Bones once believed to belong to a woolly mammoth and thought they could rewrite the timeline of mammoth extinction have turned out to come from a completely different and unexpected animal.
The fossilised remains, consisting of two epiphyseal plates from a large mammal’s spine, were discovered in 1951 by archaeologist Otto Geist during an expedition in Alaska’s interior, just north of Fairbanks. The region, known as Beringia, is famous for yielding fossils of Ice Age megafauna, including mammoths, bison and ancient horses.
Given the size of the bones and their location, Geist’s identification of them as woolly mammoth remains seemed reasonable. Late Pleistocene mammoth fossils are common in the region, and the vertebrae were large enough to fit an elephant-sized animal. Geist sent the specimens to the University of Alaska Museum of the North, where they remained in storage for more than seven decades.
Only recently were the fossils re-examined, thanks to the museum’s ‘Adopt-a-Mammoth’ programme, which helped fund radiocarbon dating. The results were startling. The bones were dated to just 2,000 to 3,000 years old far too young to belong to a woolly mammoth.
Mammoths are believed to have disappeared from mainland North America around 13,000 years ago, with a few isolated populations surviving on remote islands until about 4,000 years ago.
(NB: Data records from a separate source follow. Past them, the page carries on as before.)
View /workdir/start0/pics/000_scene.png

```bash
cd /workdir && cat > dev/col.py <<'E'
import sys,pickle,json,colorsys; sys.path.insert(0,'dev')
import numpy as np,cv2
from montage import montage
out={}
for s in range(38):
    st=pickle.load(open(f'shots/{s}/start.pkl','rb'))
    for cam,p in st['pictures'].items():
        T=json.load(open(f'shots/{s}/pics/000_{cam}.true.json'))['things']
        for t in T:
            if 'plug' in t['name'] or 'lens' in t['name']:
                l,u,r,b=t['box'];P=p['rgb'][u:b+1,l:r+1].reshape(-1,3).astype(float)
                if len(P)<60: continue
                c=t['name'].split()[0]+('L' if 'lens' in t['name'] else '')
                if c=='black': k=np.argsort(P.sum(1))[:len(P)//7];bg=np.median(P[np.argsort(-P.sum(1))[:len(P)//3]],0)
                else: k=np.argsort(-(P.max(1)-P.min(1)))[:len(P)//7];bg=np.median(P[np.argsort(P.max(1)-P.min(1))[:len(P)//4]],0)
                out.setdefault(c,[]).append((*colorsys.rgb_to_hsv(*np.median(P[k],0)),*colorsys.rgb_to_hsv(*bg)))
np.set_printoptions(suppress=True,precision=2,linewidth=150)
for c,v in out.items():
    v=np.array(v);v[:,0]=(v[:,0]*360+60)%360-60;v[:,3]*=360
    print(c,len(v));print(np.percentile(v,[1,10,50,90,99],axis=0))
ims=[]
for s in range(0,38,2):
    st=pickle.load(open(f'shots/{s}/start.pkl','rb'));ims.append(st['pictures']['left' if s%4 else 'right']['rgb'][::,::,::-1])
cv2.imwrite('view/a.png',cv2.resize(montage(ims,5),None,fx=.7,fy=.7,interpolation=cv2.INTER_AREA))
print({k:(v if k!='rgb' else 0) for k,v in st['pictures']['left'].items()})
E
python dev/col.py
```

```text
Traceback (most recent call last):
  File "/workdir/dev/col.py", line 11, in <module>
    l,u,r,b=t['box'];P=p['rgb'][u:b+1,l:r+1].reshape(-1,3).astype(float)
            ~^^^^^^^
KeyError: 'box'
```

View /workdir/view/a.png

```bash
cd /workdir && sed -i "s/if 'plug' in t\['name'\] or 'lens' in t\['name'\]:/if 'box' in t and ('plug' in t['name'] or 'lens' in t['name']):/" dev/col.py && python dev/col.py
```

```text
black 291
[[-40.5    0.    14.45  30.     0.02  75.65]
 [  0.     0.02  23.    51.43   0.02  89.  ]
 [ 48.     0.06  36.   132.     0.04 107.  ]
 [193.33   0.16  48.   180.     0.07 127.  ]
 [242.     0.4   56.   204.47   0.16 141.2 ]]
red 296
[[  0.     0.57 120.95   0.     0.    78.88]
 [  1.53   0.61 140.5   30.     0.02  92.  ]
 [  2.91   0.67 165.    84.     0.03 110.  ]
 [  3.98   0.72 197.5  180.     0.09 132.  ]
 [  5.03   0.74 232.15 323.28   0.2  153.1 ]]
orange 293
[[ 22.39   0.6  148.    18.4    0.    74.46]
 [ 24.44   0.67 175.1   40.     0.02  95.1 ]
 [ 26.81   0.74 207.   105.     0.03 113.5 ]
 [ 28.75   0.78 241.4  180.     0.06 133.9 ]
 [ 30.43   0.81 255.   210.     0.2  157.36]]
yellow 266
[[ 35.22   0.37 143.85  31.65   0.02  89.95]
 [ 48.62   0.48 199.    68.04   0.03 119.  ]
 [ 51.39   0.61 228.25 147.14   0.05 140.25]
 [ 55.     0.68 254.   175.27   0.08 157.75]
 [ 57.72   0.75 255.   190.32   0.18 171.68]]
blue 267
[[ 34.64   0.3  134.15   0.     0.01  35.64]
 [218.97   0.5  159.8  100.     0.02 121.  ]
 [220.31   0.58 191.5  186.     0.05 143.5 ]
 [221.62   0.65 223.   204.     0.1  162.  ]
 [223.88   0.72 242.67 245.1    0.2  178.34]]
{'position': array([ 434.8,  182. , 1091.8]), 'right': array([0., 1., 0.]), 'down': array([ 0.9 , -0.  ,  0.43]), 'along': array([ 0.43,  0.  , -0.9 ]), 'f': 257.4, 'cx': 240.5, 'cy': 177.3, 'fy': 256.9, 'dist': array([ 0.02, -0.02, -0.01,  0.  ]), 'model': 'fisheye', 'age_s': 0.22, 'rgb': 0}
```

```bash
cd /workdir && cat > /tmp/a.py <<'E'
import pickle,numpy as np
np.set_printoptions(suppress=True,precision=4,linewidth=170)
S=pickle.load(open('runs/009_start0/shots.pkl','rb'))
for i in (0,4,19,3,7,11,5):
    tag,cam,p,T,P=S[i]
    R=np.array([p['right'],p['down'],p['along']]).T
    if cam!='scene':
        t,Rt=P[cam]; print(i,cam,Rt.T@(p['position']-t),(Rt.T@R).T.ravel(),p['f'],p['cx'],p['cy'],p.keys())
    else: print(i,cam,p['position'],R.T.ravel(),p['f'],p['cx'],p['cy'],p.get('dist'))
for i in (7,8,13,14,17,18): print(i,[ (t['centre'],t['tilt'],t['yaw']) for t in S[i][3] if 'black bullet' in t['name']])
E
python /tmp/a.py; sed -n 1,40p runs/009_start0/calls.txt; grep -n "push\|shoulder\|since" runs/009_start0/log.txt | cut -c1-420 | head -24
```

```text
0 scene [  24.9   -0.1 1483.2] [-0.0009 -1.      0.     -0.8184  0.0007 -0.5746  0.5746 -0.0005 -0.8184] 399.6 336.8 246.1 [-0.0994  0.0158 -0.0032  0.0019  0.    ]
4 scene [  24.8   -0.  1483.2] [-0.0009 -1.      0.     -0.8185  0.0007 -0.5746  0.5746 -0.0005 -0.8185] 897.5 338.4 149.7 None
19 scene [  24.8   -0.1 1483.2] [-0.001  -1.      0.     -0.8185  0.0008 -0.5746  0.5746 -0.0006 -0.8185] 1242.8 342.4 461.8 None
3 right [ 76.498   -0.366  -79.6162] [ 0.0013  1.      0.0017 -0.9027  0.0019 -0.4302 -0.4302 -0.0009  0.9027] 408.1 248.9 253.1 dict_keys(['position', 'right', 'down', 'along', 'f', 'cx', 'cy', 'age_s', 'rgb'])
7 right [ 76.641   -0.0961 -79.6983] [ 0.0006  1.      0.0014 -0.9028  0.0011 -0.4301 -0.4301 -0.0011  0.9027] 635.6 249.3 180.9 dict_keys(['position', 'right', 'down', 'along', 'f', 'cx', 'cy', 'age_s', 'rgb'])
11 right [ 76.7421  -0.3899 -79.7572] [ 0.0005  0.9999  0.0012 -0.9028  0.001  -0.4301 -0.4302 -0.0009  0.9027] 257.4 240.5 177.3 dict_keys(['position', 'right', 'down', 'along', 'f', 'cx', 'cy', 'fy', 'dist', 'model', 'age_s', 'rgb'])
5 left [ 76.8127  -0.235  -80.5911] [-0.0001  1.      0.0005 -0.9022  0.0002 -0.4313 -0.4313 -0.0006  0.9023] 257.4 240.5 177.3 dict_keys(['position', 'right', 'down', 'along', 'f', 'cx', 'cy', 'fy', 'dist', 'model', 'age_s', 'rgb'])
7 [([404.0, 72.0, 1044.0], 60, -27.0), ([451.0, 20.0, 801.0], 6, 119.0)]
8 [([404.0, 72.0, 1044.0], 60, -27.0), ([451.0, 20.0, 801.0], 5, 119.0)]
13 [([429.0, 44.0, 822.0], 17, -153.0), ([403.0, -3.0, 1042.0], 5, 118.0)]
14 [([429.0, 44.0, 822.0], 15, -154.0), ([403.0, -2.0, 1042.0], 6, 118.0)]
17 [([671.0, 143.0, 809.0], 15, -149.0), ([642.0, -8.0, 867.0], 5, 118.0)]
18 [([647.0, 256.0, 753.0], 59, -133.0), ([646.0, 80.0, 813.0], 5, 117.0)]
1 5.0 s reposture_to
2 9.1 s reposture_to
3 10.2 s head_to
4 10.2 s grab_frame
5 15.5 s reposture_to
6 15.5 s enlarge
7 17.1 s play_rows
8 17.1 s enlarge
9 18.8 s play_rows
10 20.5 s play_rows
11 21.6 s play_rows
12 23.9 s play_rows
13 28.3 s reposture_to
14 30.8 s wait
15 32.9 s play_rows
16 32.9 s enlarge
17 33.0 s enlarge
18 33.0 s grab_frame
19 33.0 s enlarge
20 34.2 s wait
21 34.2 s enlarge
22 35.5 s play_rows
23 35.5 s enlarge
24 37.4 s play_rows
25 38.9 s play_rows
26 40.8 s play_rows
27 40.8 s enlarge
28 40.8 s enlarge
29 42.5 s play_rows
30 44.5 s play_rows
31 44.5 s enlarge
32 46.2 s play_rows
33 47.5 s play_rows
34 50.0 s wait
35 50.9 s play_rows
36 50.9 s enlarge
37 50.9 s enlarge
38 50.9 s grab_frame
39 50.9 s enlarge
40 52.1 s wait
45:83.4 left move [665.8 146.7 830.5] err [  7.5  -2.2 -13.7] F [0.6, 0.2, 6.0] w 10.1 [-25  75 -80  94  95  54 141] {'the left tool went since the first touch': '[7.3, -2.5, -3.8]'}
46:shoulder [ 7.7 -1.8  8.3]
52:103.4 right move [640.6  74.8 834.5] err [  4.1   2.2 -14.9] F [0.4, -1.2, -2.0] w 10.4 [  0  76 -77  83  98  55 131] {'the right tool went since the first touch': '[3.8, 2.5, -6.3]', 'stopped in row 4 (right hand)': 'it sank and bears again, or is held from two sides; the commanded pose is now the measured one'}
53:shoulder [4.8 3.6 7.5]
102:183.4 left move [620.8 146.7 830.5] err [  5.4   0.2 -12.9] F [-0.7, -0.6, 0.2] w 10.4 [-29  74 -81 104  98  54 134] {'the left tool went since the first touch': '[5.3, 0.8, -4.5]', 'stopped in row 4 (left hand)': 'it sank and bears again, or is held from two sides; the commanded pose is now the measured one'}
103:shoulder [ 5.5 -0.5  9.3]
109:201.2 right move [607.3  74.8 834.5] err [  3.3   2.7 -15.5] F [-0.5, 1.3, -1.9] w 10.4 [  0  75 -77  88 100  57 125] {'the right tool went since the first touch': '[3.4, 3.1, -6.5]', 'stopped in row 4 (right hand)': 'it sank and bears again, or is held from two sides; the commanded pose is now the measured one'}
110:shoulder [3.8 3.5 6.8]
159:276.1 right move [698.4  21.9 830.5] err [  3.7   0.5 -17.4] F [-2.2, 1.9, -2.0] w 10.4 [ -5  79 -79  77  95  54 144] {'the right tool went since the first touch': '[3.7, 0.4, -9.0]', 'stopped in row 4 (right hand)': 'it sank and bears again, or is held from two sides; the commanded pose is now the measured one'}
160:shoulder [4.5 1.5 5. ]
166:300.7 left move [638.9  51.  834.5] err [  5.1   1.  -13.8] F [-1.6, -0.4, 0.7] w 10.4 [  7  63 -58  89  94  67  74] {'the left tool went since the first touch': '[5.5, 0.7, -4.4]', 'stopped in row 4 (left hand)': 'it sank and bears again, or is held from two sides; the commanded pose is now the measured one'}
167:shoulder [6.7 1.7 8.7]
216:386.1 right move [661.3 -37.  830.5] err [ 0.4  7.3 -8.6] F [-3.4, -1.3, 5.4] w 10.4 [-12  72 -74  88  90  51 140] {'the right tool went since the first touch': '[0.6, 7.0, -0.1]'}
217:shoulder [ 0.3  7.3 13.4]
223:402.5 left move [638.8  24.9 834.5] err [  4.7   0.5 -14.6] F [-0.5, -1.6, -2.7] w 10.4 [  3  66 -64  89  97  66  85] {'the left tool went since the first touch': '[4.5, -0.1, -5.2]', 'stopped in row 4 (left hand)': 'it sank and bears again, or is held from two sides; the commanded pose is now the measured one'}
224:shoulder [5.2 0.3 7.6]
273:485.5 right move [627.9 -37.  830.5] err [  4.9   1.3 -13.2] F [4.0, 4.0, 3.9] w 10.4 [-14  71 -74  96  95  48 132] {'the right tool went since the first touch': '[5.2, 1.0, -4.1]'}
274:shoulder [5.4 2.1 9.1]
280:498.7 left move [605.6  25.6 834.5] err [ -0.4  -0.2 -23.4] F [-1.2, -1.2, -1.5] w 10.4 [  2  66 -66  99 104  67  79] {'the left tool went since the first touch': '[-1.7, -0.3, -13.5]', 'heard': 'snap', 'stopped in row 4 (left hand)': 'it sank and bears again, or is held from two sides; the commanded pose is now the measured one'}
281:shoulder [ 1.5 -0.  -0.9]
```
If the Alaskan bones truly belonged to a mammoth, they would have represented the youngest mammoth remains ever found.
“Mammoth fossils dating to the Late Holocene from interior Alaska would have been an astounding finding,” wrote University of Alaska Fairbanks biogeochemist Matthew Wooller and his colleagues in a peer-reviewed study. “If accurate, these results would be several thousand years younger than the latest evidence for mammoth in eastern Beringia.”
Before rewriting the history of mammoth extinction, the researchers took a closer look at what the bones actually were.
The radiocarbon dates raised the first red flags, but chemical analysis provided stronger clues. The bones contained unusually high levels of nitrogen-15 and carbon-13 isotopes. While these isotopes can occur in land animals, they are far more common in marine food webs and tend to accumulate in ocean-dwelling species.
No mammoth from eastern Beringia has ever shown such an isotopic signature, which makes sense given that the interior of Alaska is hundreds of kilometres from the sea.
“This was our first indication that the specimens were likely from a marine environment,” the researchers explained.
Physical appearance alone could not solve the mystery. Experts agreed that the bones were too fragmentary and weathered to confidently identify by shape. The team turned to ancient DNA analysis, hoping genetics would reveal the true species.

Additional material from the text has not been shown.